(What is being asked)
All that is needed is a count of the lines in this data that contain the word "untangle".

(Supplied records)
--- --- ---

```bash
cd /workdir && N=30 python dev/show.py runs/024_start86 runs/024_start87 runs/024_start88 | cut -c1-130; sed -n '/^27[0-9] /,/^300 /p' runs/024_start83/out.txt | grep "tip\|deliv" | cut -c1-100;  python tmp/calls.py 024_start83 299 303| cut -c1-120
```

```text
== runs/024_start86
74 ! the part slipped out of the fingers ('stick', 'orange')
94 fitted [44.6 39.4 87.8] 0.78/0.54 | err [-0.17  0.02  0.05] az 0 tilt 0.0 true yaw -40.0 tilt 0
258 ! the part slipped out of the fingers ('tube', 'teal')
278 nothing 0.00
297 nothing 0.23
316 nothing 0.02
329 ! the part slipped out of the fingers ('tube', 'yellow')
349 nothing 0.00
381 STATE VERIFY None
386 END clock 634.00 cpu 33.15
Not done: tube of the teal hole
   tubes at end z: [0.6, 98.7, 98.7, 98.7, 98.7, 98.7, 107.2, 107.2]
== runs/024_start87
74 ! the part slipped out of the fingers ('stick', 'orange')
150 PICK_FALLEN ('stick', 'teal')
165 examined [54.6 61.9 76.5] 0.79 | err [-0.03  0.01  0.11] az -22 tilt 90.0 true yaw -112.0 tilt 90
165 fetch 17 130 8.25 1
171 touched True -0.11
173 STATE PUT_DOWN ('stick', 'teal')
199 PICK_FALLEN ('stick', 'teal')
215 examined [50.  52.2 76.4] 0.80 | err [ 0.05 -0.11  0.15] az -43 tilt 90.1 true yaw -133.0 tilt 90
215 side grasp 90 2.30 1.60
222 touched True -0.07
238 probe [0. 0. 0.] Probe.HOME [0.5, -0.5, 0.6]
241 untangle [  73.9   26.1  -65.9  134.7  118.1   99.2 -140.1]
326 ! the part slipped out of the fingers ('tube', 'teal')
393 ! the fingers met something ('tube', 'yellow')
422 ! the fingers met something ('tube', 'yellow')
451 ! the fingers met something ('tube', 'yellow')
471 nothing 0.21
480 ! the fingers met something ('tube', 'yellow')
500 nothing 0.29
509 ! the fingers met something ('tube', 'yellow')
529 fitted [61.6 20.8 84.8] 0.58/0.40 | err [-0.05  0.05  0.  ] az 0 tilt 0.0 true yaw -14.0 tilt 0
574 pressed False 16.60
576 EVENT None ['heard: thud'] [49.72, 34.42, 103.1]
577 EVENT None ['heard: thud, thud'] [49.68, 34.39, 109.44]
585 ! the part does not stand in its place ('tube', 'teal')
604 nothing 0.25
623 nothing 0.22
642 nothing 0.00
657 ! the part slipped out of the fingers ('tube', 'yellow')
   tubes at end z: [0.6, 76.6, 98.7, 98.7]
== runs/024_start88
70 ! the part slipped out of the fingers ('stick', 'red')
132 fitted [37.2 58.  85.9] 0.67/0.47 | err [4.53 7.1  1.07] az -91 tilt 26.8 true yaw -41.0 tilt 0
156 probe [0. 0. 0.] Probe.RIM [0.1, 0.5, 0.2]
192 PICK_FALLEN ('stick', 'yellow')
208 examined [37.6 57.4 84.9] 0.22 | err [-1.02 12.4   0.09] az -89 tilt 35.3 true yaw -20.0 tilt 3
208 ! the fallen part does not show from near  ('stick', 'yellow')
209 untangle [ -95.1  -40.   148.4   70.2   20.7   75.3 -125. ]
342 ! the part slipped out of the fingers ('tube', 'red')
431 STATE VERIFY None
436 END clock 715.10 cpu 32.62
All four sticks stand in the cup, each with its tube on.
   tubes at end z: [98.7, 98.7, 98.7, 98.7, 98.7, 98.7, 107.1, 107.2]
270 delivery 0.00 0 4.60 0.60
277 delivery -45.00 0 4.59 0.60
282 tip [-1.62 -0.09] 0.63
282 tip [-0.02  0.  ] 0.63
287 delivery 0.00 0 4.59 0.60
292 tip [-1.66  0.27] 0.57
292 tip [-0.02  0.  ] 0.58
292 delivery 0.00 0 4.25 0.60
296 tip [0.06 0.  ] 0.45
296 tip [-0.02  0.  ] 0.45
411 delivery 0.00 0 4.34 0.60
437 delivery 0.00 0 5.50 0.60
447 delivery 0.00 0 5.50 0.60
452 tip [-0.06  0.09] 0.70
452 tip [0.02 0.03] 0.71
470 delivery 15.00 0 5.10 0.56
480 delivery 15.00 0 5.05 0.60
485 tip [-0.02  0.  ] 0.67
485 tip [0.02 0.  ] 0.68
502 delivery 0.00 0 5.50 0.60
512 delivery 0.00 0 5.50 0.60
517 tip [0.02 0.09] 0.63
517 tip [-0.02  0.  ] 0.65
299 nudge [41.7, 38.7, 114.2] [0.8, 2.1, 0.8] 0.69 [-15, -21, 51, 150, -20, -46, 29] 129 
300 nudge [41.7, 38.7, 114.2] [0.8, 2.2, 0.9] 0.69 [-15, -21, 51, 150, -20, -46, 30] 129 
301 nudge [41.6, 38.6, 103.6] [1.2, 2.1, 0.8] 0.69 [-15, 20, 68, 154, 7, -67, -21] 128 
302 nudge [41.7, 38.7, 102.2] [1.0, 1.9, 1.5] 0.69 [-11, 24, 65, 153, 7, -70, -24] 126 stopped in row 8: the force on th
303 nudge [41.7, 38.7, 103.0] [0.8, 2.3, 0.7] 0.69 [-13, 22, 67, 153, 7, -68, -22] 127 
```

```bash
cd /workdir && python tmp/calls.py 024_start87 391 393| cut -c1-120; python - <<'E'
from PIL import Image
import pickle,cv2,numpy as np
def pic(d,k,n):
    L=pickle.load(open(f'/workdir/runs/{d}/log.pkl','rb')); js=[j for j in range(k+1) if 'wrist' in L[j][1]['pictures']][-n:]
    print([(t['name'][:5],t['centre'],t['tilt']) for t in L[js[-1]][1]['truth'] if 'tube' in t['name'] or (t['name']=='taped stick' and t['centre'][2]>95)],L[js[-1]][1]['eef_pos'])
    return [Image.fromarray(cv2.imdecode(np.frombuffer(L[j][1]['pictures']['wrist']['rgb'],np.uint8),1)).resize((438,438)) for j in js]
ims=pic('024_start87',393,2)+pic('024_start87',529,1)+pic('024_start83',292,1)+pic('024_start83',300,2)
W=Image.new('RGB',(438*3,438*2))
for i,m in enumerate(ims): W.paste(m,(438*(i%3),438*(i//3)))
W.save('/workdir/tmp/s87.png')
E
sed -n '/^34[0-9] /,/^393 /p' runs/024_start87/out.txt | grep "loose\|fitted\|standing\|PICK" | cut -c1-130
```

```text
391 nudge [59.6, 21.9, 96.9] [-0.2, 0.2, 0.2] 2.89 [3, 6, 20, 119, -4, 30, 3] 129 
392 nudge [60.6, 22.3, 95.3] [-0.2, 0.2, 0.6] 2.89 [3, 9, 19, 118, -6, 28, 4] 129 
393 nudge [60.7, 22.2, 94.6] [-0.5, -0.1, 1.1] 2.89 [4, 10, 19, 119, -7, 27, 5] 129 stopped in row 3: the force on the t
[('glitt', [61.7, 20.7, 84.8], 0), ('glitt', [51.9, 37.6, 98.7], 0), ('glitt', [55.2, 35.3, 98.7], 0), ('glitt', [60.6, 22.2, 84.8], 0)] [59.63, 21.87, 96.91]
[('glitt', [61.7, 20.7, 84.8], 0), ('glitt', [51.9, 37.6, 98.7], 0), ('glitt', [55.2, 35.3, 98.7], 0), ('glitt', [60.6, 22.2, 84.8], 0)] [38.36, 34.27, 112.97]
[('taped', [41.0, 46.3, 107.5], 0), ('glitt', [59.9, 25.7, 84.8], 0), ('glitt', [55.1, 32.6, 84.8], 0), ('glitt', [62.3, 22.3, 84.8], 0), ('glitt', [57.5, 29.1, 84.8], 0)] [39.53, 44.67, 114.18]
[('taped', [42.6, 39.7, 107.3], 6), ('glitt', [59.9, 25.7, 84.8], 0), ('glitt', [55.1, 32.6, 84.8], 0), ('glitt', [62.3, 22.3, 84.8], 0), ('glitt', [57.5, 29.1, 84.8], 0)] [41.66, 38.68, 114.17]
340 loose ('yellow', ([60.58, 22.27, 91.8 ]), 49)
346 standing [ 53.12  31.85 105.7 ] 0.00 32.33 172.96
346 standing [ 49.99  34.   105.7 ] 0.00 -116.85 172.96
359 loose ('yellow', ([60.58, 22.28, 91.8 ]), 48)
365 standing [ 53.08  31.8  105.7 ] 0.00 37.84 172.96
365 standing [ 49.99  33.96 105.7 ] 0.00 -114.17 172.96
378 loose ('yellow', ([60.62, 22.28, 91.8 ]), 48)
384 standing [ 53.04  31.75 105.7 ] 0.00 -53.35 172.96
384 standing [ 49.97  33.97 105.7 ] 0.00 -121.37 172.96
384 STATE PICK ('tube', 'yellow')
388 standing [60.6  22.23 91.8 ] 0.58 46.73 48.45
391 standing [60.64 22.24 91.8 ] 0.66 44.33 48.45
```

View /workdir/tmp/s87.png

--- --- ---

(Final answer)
2